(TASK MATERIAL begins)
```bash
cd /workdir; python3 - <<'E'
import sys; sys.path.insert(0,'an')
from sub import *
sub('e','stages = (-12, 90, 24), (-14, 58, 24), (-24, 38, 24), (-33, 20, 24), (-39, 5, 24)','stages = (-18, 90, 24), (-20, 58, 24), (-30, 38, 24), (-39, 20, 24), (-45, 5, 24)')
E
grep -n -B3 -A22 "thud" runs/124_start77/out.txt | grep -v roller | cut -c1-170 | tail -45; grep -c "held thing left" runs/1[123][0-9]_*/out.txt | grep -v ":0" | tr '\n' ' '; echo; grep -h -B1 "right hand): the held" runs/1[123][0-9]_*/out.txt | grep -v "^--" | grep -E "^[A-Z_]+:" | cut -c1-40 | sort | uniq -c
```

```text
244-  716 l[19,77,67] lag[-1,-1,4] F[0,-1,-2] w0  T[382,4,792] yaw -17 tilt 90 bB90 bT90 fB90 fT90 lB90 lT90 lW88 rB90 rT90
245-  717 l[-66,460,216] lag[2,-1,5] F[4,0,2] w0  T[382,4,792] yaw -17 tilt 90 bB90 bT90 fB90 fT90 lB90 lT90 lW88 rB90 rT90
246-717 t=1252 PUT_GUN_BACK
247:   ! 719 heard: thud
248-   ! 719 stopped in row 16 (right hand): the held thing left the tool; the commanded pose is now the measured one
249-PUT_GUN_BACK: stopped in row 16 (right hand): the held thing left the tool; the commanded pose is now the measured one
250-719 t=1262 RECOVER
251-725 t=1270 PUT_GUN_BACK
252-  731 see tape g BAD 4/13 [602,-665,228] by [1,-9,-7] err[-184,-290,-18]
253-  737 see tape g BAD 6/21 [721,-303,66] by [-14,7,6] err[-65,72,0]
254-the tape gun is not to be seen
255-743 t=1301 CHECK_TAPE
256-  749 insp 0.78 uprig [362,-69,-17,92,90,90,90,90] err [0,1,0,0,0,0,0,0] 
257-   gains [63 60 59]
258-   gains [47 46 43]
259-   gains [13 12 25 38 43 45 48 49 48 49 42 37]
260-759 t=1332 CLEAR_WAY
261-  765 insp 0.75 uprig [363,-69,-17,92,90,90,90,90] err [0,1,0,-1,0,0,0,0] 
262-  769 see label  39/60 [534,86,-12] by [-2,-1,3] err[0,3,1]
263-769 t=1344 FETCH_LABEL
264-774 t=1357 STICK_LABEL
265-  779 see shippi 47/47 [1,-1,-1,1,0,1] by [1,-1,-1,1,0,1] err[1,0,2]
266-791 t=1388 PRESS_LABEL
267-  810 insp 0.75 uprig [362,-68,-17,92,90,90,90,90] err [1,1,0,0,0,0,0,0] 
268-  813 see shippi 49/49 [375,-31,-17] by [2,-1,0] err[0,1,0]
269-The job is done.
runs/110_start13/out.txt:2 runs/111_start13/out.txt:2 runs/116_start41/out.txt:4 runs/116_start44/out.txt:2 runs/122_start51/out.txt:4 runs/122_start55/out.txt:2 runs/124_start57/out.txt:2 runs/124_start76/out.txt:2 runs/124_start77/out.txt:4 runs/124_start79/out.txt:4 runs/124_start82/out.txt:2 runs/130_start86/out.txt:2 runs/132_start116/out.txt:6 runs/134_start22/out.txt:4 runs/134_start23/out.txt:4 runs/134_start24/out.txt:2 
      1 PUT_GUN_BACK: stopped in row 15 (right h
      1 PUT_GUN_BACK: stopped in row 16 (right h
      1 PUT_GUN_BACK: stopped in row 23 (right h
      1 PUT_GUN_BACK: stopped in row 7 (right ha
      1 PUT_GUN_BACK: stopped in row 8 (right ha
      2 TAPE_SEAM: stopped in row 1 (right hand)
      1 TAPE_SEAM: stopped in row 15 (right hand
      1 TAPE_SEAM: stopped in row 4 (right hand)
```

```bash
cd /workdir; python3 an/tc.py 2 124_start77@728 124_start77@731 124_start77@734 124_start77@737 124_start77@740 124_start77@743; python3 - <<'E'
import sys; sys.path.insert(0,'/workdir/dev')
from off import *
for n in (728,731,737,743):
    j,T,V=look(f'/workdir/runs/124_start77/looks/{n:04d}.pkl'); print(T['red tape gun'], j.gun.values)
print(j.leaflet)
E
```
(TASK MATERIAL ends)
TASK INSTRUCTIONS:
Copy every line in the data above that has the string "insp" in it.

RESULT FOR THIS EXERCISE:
256-  749 insp 0.78 uprig [362,-69,-17,92,90,90,90,90] err [0,1,0,0,0,0,0,0] 
261-  765 insp 0.75 uprig [363,-69,-17,92,90,90,90,90] err [0,1,0,-1,0,0,0,0] 
267-  810 insp 0.75 uprig [362,-68,-17,92,90,90,90,90] err [1,1,0,0,0,0,0,0] 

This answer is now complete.